A reclamada, nas razões de embargos de declaração, sustenta a ocorrência das seguintes omissões e obscuridades: Aduz omissão quanto à violação à coisa julgada, uma vez que não houve enfrentamento da tese de preclusão consumativa da sentença líquida proferida na fase de conhecimento, a qual transitou em julgado sem impugnação do Exequente. Alega obscuridade na subsunção dos fatos ao direito, sob o argumento de que o acórdão se valeu, de forma obscura, da interpretação do art. 884 da CLT como fundamento exclusivo para afastar a preclusão consumativa, sem esclarecer a inaplicabilidade do art. 879, §2º da CLT. Aponta que não houve fundamentação sobre o afastamento da legalidade estrita, uma vez que não se explicitou por que a inobservância do prazo legal para impugnação à sentença de liquidação não configuraria, por si só, violação ao princípio da legalidade (art. 5º, II, CF). Afirma ausência de enfrentamento dos dispositivos constitucionais indicados, uma vez que o acórdão embargado não examinou, de forma direta e fundamentada, as alegadas violações aos arts. 5º, II (legalidade), XXXVI (coisa julgada) e LIV (devido processo legal) da Constituição Federal. Requer esclarecimento sobre o marco preclusivo, diante da ausência de impugnação tempestiva, do pedido de prosseguimento da execução e da posterior quitação do débito, sobre por que tais fatos não implicariam concordância tácita e consequente preclusão.
Analiso.
Não se verifica a omissão alegada, uma vez que a decisão embargada registrou que a discussão sobre preclusão consumativa não se encerra nos dispositivos constitucionais invocados pela parte (art. 5º, II, XXXVI e LIV), sendo necessário o exame da legislação infraconstitucional pertinente (arts. 884 e 879, § 2º, da CLT), o que não se coaduna com o art. 896, § 2º, da CLT.

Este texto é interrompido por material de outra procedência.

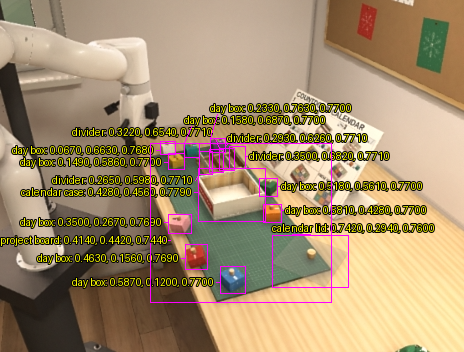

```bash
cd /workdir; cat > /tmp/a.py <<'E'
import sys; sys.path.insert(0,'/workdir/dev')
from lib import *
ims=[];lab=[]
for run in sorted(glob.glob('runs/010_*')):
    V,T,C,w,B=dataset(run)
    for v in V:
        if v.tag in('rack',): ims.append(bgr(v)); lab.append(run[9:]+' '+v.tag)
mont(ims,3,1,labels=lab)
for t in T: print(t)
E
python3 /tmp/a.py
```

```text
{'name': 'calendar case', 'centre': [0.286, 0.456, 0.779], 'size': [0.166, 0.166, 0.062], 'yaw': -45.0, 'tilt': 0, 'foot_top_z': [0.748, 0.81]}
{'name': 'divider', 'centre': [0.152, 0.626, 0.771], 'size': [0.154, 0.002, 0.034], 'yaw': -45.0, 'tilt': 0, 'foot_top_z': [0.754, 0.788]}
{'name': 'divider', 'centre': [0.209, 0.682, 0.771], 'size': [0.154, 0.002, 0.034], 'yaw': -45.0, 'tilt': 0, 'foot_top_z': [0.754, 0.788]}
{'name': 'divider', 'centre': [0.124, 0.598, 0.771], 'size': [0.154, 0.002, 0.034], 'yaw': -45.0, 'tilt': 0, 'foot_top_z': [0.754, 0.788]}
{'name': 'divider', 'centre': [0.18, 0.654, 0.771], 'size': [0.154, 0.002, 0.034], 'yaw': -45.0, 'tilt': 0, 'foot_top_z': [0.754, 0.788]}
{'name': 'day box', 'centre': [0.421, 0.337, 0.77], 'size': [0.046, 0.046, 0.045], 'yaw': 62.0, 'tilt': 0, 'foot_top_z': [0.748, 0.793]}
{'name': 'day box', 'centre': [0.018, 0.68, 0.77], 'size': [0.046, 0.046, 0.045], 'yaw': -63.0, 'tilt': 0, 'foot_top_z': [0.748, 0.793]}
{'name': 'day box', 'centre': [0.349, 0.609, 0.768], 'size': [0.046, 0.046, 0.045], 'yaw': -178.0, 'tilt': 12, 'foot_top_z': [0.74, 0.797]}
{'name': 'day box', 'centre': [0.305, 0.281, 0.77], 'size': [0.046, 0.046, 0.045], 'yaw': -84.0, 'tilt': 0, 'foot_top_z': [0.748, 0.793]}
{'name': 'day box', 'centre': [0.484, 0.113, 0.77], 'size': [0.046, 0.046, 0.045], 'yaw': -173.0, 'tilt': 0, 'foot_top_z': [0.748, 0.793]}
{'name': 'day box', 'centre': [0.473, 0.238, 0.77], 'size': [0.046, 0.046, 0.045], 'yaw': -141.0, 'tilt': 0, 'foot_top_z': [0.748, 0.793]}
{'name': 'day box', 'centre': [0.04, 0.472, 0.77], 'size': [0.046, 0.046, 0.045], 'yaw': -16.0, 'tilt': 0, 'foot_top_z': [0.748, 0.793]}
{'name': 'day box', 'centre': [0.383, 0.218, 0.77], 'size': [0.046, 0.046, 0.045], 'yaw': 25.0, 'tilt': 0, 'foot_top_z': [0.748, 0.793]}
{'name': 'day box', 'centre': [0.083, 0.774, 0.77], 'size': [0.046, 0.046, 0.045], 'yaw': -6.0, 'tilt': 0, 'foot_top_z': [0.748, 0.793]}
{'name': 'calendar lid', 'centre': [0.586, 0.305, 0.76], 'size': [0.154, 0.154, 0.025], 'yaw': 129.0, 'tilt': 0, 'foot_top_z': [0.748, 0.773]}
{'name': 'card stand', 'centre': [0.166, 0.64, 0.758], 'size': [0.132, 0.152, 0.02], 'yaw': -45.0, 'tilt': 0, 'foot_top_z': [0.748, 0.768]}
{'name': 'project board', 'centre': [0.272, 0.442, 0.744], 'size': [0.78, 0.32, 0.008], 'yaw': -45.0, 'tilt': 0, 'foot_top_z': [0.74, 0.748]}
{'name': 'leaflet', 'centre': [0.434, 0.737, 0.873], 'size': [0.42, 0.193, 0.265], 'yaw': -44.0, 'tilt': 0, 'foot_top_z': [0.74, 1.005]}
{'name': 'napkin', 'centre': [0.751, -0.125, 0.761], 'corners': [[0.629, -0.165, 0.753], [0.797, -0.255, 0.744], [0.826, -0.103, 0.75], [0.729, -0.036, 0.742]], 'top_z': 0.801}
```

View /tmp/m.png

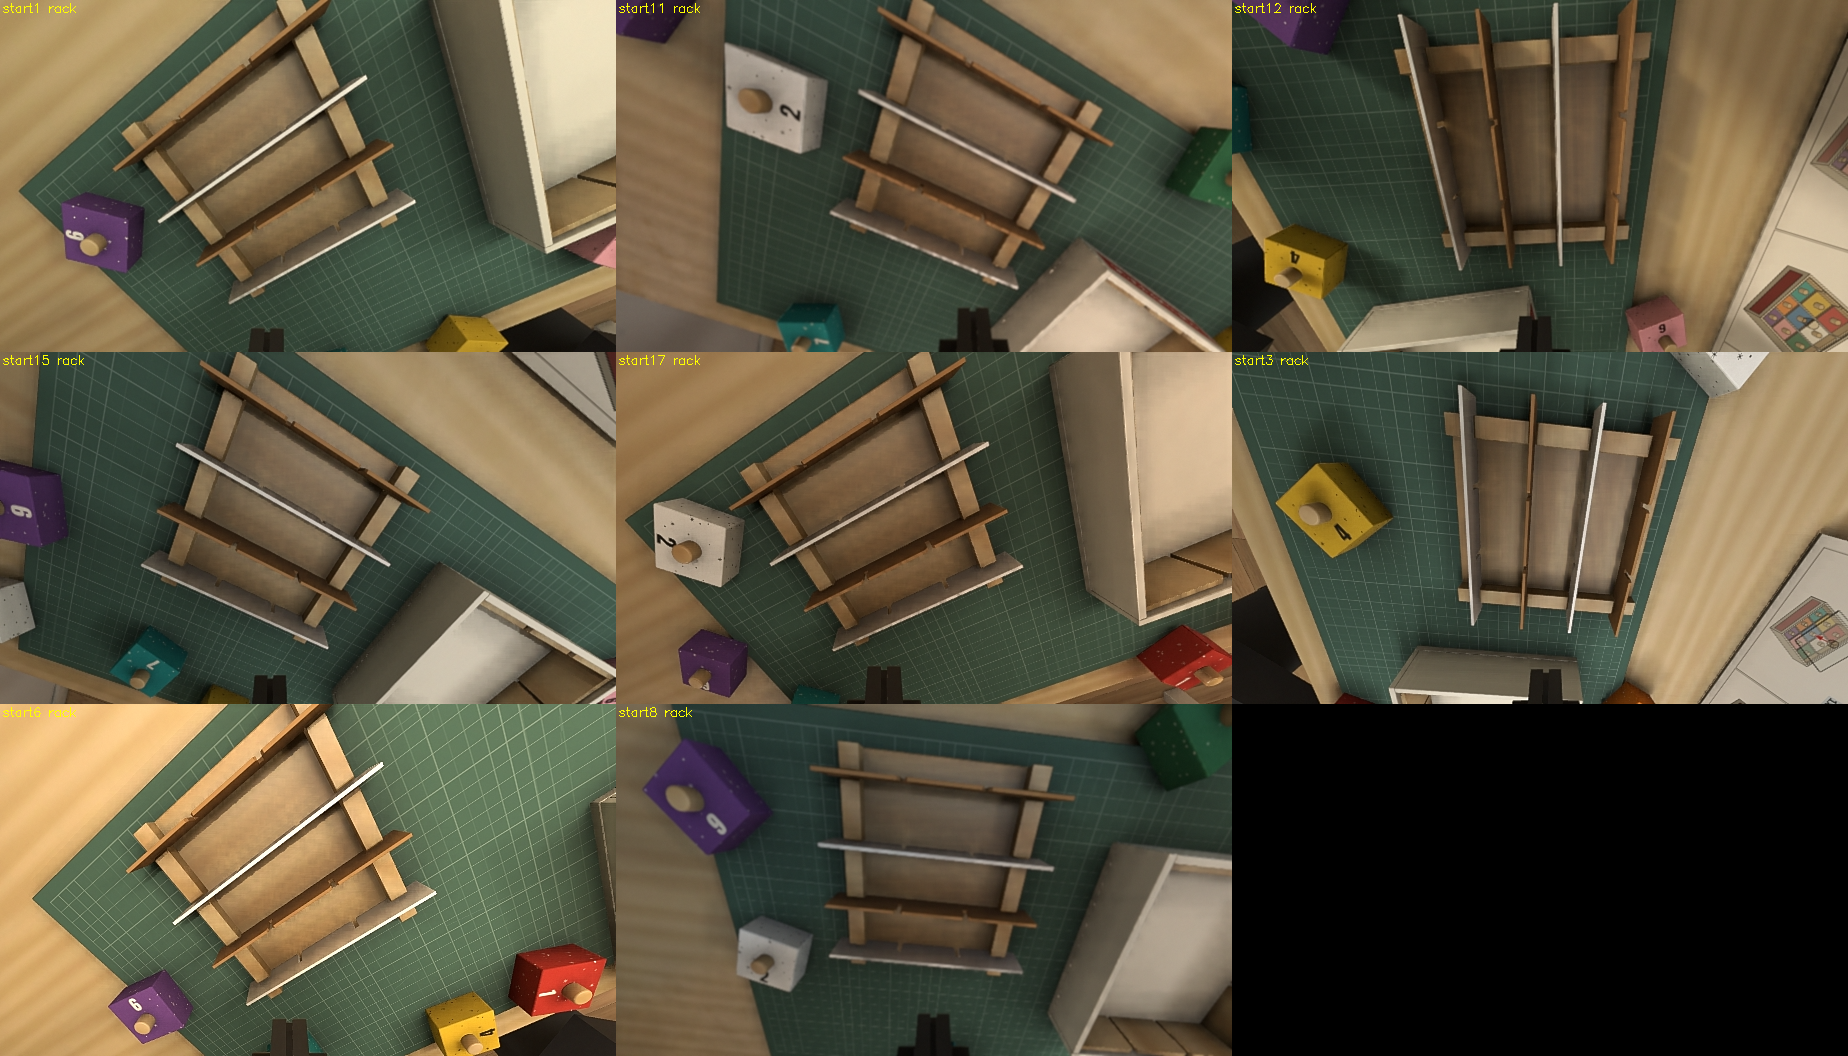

O acórdão embargado, ao analisar o agravo interno, entendeu que a questão da preclusão consumativa não se enquadra nas hipóteses de violação direta e literal da Constituição Federal, mas sim na interpretação e aplicação de dispositivos infraconstitucionais, como os arts. 884 e 879, § 2º, da CLT.
Ademais, o acórdão embargado, no voto convergente, ressalta:
Portanto, a partir dos elementos dos autos, não é possível concluir que o acórdão recorrido tenha desrespeitado a prevalência da coisa julgada material sobre a preclusão da impugnação aos cálculos de liquidação apresentados pela parte contrária, na medida em que não se identifica a execução de parcelas que não tenham sido expressamente previstas no título executivo, o que, em última análise acarretaria contrariedade aos termos do comando exequendo e, por conseguinte, à coisa julgada material, conforme alegado.
(...)
Por oportuno, o Supremo Tribunal Federal firmou o entendimento de que violação reflexa ou indireta de dispositivo da Constituição não viabiliza recurso de natureza extraordinária. Eis o teor da Súmula 636 do STF:
NÃO CABE RECURSO EXTRAORDINÁRIO POR CONTRARIEDADE AO PRINCÍPIO CONSTITUCIONAL DA LEGALIDADE, QUANDO A SUA VERIFICAÇÃO PRESSUPONHA REVER A INTERPRETAÇÃO DADA A NORMAS INFRACONSTITUCIONAIS PELA DECISÃO RECORRIDA.
Diante do exposto, NEGO PROVIMENTO aos embargos de declaração.
ISTO POSTO
ACORDAM as Ministras da Segunda Turma do Tribunal Superior do Trabalho, por unanimidade, conhecer dos embargos de declaração e, no mérito, negar-lhes provimento. Brasília, 16 de outubro de 2025.